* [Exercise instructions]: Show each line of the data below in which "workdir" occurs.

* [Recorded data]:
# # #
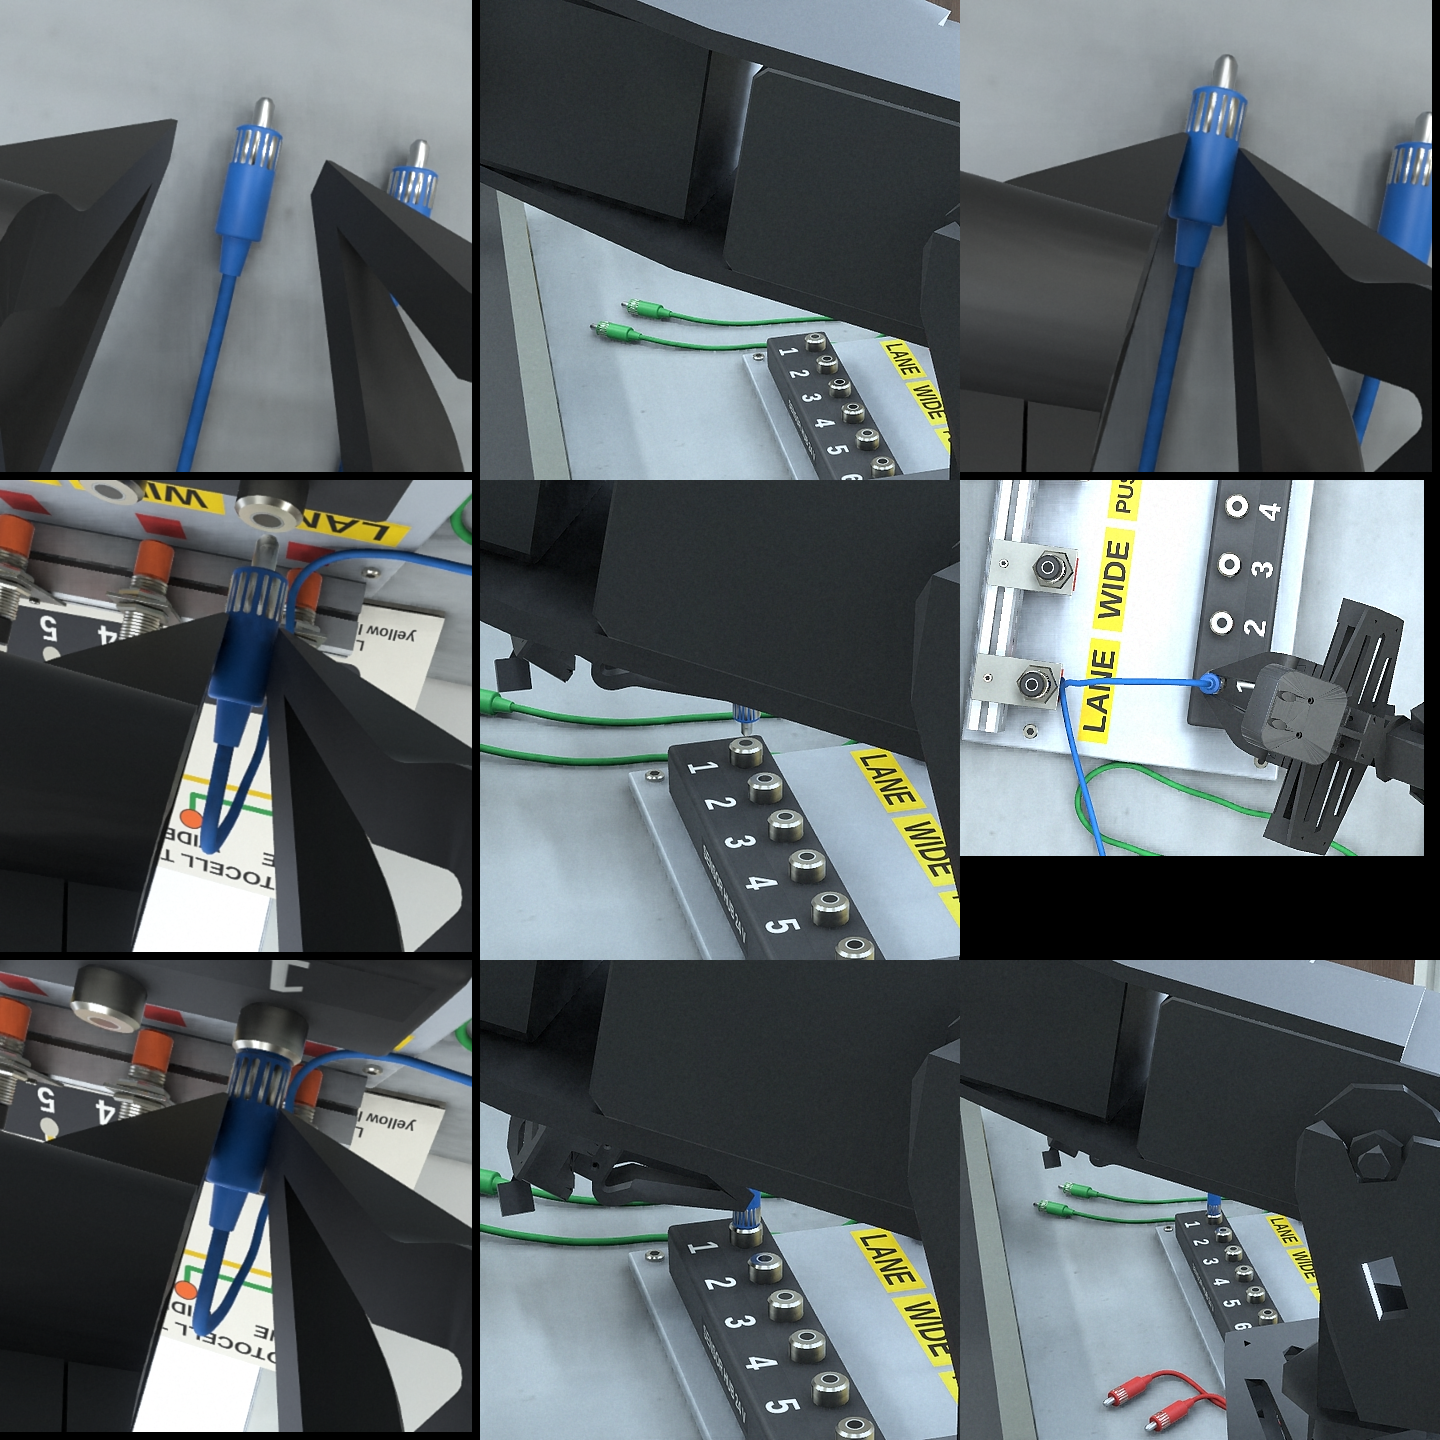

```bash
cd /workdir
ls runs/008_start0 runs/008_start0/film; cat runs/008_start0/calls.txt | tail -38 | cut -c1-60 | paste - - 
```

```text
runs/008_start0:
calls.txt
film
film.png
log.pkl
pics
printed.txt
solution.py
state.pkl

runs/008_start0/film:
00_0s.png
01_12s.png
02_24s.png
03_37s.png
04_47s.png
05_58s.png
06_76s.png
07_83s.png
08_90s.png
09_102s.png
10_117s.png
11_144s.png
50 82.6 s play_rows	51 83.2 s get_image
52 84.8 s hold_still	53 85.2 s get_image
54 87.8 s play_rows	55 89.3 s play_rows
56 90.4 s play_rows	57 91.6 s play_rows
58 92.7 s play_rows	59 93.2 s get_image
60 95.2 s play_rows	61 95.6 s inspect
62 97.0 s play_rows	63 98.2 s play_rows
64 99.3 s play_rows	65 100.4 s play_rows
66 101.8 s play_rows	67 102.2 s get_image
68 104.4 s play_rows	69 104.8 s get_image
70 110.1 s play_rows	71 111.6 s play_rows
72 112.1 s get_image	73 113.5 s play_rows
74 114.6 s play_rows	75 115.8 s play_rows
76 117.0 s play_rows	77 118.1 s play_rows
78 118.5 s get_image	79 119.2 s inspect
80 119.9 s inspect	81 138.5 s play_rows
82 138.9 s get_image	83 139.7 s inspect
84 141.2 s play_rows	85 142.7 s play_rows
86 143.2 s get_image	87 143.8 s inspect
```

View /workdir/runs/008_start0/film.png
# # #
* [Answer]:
cd /workdir
View /workdir/runs/008_start0/film.png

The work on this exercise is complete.